Sialyltransferase 7A CRISPR激活质粒(h)提供了一种靶向、非破坏性的方法,可在不改变底层DNA序列的情况下上调内源性ST6GALNAC1的表达。
Sialyltransferase 7A CRISPR激活质粒(h)是一个由三条质粒组成的协同激活介导(SAM)系统,旨在对人类细胞系中的ST6GALNAC1基因座进行高效、位点特异性的转录上调。该系统以一种携带两个失活突变(D10A 和 N863A)的无催化活性的 Cas9(dCas9)为核心,这些突变消除了核酸酶活性,同时保留了 DNA 结合能力。该 dCas9 与强效转录激活因子 VP64 融合,并与用于筛选的布拉西定抗性基因共同表达。第二个质粒编码MS2-p65-HSF1融合蛋白——这一二级激活复合物与dCas9-VP64协同作用,并携带潮霉素抗性基因。第三个质粒编码靶标特异性20 nt sgRNA,其与两个MS2 RNA适配体融合,这些适配体可将MS2-p65-HSF1复合物招募至激活位点,并携带嘌呤霉素抗性基因。这三个质粒按1:1:1的质量比递送,以确保系统所有组分的平衡表达。

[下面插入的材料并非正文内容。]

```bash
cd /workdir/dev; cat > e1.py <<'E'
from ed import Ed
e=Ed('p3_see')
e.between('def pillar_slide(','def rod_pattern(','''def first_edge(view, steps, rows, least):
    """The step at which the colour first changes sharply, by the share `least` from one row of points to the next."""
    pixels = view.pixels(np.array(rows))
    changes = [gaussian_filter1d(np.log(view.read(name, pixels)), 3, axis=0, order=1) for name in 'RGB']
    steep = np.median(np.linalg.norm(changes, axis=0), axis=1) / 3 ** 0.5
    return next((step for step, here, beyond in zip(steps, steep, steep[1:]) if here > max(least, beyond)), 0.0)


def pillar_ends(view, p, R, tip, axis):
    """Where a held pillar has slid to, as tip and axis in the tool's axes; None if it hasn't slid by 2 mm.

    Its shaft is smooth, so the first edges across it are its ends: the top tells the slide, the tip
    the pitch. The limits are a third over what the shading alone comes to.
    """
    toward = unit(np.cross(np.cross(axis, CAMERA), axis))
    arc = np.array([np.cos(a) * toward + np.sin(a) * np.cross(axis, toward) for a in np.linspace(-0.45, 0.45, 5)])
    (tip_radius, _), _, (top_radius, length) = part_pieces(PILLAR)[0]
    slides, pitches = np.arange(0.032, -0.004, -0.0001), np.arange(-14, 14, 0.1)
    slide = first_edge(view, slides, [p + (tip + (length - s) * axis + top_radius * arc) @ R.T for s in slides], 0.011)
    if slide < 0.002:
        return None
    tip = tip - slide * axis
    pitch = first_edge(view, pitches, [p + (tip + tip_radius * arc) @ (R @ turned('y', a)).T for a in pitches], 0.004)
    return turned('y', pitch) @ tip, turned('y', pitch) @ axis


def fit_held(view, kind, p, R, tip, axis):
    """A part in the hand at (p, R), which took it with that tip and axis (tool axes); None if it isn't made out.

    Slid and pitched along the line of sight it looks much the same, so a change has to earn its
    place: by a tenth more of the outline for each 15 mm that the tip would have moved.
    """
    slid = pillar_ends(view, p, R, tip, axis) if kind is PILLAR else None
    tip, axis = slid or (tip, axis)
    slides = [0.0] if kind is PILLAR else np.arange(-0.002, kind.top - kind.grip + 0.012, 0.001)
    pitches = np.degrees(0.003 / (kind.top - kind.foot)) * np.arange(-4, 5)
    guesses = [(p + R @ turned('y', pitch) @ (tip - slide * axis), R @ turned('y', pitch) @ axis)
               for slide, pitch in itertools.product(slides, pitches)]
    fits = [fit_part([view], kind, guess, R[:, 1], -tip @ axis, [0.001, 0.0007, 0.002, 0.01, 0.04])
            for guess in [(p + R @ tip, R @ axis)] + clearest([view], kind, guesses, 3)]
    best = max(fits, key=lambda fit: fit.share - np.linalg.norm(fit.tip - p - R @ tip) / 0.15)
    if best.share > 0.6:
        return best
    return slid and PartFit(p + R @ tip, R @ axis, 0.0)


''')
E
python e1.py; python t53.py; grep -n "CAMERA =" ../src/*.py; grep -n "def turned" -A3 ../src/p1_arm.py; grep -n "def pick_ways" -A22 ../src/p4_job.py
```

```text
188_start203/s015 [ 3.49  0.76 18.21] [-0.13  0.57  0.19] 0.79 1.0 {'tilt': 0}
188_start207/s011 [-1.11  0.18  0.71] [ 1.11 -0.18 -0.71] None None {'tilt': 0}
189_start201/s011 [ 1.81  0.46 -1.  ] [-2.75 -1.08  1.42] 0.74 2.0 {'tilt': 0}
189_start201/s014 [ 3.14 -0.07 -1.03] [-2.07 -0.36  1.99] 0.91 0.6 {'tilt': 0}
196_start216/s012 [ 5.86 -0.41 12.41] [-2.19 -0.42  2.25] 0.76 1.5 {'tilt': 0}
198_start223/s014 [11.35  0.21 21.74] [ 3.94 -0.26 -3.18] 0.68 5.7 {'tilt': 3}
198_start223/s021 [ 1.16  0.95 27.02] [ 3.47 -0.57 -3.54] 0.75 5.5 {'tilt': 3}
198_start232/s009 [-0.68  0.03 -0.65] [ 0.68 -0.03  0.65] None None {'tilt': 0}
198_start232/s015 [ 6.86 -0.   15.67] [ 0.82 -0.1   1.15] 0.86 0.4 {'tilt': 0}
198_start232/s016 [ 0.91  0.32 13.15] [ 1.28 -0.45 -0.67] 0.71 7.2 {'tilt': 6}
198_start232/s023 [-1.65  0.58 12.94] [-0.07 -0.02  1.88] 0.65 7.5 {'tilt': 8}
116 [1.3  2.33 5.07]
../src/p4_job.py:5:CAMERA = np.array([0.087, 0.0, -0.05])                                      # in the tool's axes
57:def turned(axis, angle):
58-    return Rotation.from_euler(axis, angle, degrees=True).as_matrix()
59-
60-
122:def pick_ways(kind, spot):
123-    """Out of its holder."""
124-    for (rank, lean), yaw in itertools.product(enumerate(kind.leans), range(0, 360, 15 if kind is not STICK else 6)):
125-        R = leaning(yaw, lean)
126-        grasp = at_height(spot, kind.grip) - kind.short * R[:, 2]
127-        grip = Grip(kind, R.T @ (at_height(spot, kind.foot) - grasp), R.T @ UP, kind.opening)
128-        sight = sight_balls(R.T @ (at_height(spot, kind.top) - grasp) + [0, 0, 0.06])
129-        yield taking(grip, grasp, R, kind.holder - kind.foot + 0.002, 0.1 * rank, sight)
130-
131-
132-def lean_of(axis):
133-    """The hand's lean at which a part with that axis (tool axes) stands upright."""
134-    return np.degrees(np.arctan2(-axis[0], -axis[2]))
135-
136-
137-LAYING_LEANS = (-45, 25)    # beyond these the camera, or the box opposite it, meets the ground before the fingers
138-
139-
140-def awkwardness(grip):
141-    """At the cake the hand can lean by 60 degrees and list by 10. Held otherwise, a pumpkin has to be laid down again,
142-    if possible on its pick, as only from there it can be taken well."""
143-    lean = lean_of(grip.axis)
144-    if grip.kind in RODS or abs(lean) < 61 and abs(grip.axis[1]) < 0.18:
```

在靶位点组装完成后,SAM复合物结合于ST6GALNAC1转录起始位点上游约200 bp处,VP64、p65和HSF1在此协同作用,招募转录 machinery并驱动内源性Sialyltransferase 7A表达上调。与具有核酸酶活性的Cas9不同, dCas9不会引入双链断裂或修改基因组序列,从而保留了原生的ST6GALNAC1位点,并能够研究内源性位点上依赖于Sialyltransferase 7A的转录反应,使其成为功能研究、靶基因鉴定以及在ST6GALNAC1表达被沉默或降低的肿瘤细胞中模拟Sialyltransferase 7A通路恢复的宝贵工具。
仅供研究使用。不用于诊断或治疗。